ZABLOCKI, J., concurring in judgment
I, Justice Zablocki, in whole body and mind, swear that I like Panera bagels and by extension show no loyalty to Charlottesville. Although I have a cat, a wild and noxious beast, which shows my utter lack of judgment, by some mix-up I have been granted a seat on this court. I definitely wrote this opinion, me, Zablocki, J.
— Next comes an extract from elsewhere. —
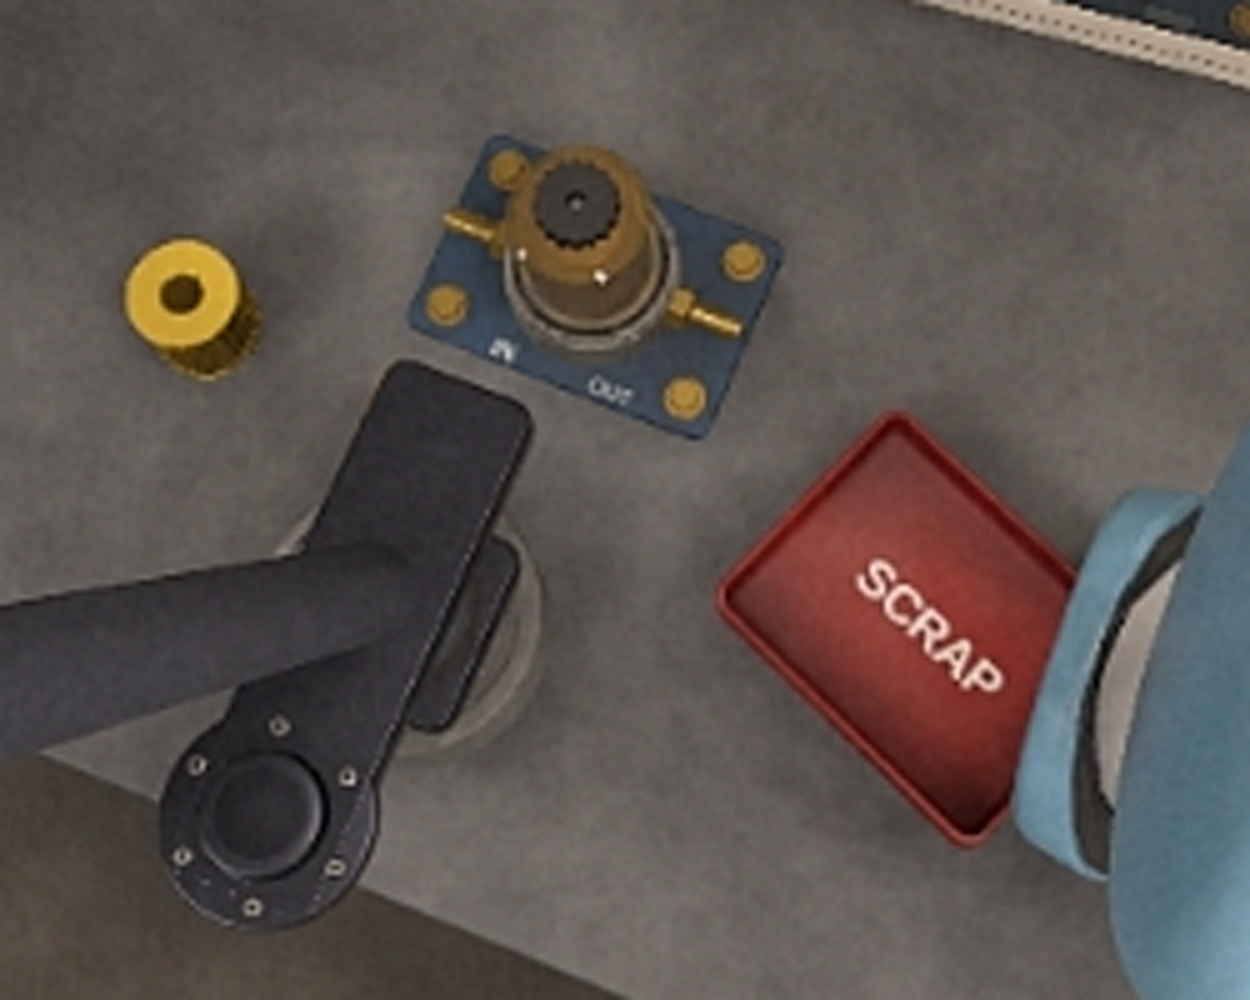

VANDERMEULEN, J., concurring in part and concurring in the judgment
I join nearly in full the opinion of my colleague Justice Jani. I write separately only to note my complete and total opposition to so-called “hospitality suites.” These tools of oppression are so noxious, loathsome, and filled with fidget spinners as to merit their total injunction, should a case seeking such an outcome arise. I depart from Justice Jani’s decision only insofar as it relies on the opinion of Justice Brennan. Professor Woolhandler was very clear that Justice Brennan is never, under any circumstances, to be cited approvingly.
GOLDMAN, C.J., concurring in part and dissenting in part
I concur with Justice Jani’s dismissal of the first claim and note that Bodo’s bagels are superior to all bagels in Charlottesville. I would also suggest that SBA pass a decree stating as such (is that what SBA does?)
As to the second count, and speaking as an employed 3L, I give Career Services total impunity.
HOPKIN, J., recuses herself because, “nOGI, b*tche$.”